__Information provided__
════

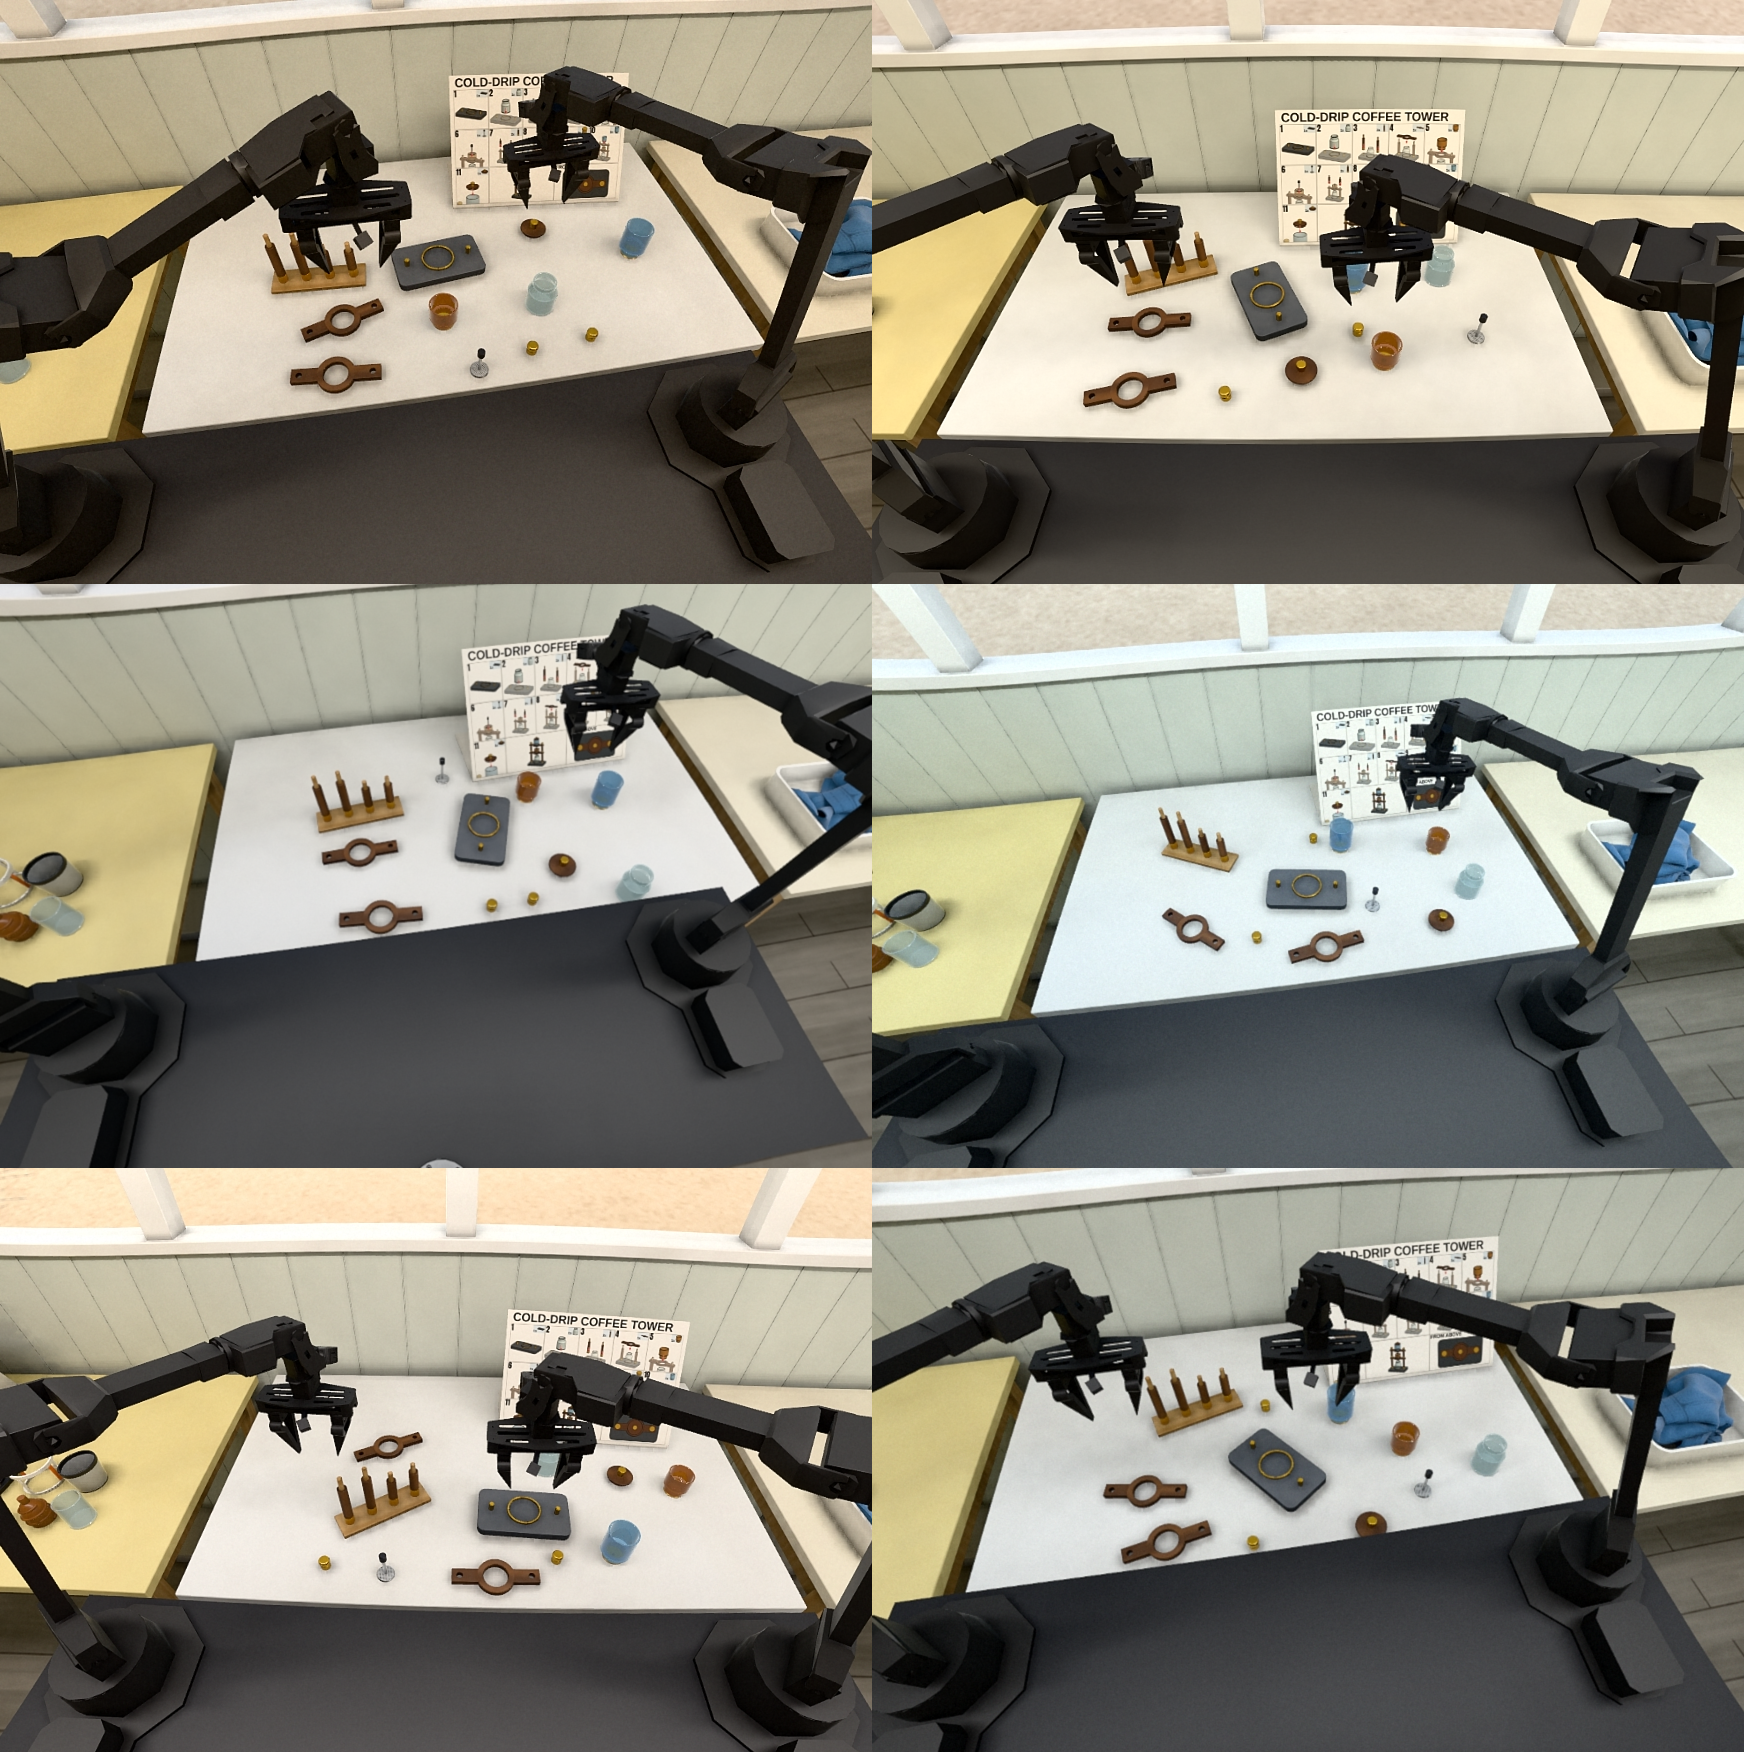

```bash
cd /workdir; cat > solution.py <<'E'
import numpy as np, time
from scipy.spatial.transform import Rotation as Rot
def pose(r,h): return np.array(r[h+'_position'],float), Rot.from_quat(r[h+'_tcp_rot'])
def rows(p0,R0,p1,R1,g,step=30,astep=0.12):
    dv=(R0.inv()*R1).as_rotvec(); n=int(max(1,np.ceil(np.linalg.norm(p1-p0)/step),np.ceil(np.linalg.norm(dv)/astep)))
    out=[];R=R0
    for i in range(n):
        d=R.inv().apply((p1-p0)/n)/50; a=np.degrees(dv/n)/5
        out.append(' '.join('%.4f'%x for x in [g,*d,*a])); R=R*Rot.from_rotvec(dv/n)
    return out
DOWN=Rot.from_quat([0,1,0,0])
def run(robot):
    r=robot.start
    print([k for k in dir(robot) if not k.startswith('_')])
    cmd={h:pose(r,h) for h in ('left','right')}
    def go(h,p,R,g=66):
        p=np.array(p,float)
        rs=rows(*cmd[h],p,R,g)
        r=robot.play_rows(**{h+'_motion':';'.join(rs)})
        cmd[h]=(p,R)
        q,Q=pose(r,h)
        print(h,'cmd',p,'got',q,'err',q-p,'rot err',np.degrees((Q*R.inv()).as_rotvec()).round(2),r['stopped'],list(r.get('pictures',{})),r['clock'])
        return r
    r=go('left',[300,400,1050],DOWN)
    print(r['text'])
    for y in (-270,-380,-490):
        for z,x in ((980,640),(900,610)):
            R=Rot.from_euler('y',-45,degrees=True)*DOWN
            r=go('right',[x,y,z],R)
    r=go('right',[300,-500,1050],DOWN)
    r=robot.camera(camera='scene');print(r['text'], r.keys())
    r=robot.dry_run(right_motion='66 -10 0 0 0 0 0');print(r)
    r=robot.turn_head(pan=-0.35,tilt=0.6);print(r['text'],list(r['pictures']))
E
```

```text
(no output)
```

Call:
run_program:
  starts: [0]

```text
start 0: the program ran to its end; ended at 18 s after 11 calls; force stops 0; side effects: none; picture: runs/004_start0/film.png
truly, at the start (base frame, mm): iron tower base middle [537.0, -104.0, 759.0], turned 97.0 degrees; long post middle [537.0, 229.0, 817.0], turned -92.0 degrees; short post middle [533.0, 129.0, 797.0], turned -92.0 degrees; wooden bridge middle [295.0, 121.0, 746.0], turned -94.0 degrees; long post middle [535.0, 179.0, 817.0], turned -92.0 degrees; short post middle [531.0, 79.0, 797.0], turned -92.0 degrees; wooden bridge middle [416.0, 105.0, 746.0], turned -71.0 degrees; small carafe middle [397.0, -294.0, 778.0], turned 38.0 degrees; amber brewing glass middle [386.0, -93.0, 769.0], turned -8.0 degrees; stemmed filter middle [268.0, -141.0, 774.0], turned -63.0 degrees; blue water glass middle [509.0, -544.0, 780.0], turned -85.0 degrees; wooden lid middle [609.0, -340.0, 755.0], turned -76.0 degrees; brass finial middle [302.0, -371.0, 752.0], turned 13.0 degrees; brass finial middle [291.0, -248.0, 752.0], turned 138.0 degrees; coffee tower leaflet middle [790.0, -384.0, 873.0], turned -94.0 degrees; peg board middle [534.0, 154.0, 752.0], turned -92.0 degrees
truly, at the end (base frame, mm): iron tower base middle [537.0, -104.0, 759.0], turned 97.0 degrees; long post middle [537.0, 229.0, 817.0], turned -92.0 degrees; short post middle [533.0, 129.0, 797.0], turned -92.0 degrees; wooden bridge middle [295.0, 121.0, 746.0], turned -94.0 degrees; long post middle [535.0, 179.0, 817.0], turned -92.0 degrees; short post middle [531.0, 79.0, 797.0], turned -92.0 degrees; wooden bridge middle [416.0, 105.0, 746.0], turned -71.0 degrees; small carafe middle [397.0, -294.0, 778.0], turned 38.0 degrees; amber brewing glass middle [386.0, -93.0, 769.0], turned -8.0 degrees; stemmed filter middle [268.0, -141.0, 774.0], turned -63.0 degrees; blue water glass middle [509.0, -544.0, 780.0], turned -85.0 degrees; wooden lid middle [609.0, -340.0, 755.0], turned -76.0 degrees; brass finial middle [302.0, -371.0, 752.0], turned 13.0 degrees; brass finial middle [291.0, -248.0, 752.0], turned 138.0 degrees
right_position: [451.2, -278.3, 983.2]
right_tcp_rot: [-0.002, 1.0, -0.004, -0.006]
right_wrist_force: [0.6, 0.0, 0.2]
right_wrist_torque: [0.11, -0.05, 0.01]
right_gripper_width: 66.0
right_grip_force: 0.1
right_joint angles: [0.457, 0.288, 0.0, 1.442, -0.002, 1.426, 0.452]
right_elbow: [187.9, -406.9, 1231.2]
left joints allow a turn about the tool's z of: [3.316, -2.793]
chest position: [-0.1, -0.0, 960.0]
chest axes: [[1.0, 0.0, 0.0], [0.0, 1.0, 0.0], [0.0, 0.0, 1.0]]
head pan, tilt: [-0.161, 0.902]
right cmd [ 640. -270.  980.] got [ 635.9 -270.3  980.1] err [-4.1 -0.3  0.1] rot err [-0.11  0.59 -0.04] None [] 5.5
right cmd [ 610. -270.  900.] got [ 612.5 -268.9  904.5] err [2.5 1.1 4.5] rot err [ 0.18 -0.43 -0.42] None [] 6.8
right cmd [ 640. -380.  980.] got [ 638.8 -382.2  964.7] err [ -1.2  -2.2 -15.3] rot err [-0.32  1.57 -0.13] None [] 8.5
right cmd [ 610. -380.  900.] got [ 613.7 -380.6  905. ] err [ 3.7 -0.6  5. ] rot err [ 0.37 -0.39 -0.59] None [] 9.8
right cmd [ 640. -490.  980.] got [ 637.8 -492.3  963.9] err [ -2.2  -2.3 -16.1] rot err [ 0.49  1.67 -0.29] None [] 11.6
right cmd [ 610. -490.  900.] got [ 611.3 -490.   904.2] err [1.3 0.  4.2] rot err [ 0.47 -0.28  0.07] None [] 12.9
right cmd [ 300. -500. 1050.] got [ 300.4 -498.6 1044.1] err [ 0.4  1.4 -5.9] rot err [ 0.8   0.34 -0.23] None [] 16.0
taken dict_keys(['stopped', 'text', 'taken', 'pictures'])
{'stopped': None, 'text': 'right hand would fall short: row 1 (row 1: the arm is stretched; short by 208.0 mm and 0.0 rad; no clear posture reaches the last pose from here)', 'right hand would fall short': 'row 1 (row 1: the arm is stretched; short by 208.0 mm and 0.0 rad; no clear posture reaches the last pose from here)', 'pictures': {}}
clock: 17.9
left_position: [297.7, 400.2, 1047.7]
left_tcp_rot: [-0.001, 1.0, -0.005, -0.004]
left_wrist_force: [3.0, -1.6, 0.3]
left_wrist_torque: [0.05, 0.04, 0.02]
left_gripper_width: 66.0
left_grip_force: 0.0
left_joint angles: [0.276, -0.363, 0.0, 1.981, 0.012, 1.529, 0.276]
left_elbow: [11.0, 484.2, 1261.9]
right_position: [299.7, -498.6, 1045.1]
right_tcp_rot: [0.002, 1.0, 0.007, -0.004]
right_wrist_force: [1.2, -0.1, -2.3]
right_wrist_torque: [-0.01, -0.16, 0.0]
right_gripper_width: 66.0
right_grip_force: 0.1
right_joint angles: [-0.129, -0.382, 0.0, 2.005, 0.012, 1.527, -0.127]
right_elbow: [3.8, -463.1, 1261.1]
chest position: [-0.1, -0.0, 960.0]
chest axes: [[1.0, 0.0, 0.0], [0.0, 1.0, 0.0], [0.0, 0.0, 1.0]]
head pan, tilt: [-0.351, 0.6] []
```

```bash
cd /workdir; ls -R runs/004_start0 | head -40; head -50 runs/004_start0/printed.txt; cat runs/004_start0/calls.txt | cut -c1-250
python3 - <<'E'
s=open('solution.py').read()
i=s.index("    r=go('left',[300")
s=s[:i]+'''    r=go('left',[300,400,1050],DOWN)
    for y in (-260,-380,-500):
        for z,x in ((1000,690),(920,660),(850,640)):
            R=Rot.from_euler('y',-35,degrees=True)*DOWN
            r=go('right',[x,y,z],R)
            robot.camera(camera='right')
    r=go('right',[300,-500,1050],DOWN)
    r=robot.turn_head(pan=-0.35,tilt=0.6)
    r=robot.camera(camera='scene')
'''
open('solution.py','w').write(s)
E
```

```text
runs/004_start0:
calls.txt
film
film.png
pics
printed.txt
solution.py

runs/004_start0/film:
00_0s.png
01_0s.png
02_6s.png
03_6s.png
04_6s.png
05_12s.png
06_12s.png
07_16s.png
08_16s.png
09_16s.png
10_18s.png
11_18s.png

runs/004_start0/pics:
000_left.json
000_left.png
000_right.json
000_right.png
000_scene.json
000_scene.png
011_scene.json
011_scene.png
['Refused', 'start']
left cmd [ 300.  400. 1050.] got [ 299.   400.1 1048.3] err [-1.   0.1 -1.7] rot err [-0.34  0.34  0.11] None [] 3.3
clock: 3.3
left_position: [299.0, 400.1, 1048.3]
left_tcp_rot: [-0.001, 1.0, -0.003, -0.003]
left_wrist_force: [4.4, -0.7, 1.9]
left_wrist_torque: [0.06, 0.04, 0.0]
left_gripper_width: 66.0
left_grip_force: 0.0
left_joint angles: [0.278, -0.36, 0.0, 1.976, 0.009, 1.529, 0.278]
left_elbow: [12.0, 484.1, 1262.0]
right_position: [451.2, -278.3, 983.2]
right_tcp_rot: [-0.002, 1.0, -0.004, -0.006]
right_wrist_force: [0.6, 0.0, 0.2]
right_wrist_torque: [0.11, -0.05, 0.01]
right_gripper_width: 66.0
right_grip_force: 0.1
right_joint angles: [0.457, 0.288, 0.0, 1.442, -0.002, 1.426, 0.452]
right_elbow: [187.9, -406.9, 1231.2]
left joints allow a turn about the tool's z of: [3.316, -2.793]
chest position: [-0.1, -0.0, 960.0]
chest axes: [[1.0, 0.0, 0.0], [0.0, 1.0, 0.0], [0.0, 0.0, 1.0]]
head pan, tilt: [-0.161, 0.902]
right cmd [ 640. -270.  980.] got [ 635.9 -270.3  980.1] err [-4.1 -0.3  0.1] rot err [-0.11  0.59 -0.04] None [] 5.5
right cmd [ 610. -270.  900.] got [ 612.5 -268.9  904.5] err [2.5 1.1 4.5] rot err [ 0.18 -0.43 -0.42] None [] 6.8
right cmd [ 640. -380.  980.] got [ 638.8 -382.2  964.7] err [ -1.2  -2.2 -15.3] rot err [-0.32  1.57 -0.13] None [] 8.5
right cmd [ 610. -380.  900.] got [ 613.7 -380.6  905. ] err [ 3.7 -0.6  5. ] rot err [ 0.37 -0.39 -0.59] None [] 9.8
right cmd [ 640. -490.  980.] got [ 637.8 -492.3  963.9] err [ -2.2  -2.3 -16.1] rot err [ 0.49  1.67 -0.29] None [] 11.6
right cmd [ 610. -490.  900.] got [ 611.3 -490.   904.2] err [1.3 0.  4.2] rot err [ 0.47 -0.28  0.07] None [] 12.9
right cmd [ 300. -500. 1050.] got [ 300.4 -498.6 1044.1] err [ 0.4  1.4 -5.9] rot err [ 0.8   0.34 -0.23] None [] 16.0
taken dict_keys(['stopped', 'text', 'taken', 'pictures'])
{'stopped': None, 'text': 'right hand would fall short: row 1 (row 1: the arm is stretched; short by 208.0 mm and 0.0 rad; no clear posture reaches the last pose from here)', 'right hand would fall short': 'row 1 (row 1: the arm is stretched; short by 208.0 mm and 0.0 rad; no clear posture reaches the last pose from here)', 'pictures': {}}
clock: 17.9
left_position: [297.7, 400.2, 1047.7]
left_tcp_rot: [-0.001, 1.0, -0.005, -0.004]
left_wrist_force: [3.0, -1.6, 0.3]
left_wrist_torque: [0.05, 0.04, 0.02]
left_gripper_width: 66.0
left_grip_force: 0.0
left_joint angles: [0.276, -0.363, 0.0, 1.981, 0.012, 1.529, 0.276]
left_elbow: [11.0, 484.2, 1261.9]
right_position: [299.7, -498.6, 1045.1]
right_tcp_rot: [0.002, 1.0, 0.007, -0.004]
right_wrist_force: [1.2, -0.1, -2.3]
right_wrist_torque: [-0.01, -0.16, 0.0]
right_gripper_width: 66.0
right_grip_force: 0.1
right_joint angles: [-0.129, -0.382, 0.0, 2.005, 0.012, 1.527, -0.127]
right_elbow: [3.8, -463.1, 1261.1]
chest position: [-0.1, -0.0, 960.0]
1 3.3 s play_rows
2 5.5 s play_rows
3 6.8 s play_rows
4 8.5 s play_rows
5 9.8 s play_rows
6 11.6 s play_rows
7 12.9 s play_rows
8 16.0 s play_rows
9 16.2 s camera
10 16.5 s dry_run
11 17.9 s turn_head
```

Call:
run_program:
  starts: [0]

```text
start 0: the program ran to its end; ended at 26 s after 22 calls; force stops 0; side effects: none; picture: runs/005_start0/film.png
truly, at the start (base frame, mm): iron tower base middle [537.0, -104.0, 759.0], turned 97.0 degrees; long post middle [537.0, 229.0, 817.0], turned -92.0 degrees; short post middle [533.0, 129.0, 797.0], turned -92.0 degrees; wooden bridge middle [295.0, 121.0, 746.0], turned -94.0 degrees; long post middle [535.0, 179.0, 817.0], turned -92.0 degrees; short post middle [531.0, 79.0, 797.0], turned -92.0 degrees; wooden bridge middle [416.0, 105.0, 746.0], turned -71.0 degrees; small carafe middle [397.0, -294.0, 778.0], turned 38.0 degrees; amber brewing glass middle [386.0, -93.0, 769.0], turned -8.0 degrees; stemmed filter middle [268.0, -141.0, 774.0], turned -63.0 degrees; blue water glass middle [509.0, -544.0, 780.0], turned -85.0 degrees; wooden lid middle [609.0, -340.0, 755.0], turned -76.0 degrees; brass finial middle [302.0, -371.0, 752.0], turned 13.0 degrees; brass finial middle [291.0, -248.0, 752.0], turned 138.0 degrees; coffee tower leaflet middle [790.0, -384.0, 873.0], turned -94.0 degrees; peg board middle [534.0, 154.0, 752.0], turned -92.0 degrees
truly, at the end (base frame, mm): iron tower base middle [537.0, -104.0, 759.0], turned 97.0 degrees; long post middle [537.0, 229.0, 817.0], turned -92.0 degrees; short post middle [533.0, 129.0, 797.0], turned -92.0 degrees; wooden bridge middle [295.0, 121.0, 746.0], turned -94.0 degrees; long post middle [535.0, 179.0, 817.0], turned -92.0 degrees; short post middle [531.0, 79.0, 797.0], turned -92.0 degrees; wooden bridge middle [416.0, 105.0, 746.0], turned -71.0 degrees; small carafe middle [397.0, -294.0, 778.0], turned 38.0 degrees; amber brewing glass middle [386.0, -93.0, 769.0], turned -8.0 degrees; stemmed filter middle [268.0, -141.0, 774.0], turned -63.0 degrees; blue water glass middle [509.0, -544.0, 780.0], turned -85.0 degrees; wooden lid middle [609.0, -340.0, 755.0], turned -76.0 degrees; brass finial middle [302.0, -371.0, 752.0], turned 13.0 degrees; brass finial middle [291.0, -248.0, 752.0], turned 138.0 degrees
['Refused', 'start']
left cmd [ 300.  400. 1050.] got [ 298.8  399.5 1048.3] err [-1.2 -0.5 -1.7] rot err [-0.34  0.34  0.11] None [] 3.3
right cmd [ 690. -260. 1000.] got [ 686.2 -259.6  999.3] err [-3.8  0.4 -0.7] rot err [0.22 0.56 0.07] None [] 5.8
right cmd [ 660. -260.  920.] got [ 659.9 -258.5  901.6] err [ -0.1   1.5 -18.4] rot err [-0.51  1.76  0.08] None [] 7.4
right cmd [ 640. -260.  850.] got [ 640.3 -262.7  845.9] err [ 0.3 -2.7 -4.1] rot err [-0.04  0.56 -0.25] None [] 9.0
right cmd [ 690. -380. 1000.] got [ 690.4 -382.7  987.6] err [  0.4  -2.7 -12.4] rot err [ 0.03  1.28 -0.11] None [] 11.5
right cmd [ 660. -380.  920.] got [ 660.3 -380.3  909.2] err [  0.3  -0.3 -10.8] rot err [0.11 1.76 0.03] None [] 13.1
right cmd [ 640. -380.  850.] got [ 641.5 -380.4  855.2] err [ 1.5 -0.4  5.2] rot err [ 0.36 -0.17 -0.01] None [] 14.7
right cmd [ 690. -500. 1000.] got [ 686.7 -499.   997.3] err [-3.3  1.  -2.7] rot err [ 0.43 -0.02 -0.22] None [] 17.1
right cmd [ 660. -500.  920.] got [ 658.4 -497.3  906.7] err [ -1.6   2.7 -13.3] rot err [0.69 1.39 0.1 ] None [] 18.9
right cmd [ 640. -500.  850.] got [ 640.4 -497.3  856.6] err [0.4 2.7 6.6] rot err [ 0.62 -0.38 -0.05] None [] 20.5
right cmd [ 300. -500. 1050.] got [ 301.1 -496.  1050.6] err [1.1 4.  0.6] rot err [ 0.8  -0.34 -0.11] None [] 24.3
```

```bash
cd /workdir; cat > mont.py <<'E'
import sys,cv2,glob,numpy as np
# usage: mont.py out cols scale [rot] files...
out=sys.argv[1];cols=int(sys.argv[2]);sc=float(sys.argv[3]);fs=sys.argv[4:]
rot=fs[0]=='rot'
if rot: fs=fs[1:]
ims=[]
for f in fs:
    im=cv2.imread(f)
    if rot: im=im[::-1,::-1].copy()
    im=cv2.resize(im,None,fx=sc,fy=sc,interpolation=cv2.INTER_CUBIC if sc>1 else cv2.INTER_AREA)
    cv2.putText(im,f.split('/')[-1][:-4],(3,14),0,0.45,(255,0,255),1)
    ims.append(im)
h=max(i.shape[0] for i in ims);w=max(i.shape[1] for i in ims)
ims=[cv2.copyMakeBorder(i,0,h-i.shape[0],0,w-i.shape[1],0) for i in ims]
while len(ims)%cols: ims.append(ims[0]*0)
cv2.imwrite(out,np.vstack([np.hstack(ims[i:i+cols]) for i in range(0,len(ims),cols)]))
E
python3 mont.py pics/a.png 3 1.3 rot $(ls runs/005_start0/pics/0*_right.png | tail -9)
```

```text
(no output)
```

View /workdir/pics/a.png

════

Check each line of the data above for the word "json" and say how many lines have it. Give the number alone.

4